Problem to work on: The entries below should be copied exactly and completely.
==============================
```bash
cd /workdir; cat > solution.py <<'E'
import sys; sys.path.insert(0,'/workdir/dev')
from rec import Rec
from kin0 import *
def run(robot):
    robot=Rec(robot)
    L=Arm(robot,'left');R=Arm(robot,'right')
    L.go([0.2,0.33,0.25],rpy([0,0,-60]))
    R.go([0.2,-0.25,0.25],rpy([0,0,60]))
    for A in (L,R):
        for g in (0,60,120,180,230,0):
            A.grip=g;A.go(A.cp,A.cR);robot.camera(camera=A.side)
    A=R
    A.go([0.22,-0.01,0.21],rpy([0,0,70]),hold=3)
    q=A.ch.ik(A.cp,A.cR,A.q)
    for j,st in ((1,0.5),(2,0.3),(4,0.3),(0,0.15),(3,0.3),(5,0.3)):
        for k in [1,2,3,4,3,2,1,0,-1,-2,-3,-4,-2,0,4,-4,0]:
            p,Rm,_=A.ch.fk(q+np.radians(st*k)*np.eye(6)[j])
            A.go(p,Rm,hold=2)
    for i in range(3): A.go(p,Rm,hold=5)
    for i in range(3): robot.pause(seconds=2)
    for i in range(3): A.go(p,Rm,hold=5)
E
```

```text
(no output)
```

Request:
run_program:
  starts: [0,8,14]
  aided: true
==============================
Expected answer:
```bash
cd /workdir; cat > solution.py <<'E'
import sys; sys.path.insert(0,'/workdir/dev')
from rec import Rec
from kin0 import *
def run(robot):
    robot=Rec(robot)
    L=Arm(robot,'left');R=Arm(robot,'right')
    L.go([0.2,0.33,0.25],rpy([0,0,-60]))
    R.go([0.2,-0.25,0.25],rpy([0,0,60]))
    for A in (L,R):
        for g in (0,60,120,180,230,0):
            A.grip=g;A.go(A.cp,A.cR);robot.camera(camera=A.side)
    A=R
    A.go([0.22,-0.01,0.21],rpy([0,0,70]),hold=3)
    q=A.ch.ik(A.cp,A.cR,A.q)
    for j,st in ((1,0.5),(2,0.3),(4,0.3),(0,0.15),(3,0.3),(5,0.3)):
        for k in [1,2,3,4,3,2,1,0,-1,-2,-3,-4,-2,0,4,-4,0]:
            p,Rm,_=A.ch.fk(q+np.radians(st*k)*np.eye(6)[j])
            A.go(p,Rm,hold=2)
    for i in range(3): A.go(p,Rm,hold=5)
    for i in range(3): robot.pause(seconds=2)
    for i in range(3): A.go(p,Rm,hold=5)
E
```

```text
(no output)
```

Request:
run_program:
  starts: [0,8,14]
  aided: true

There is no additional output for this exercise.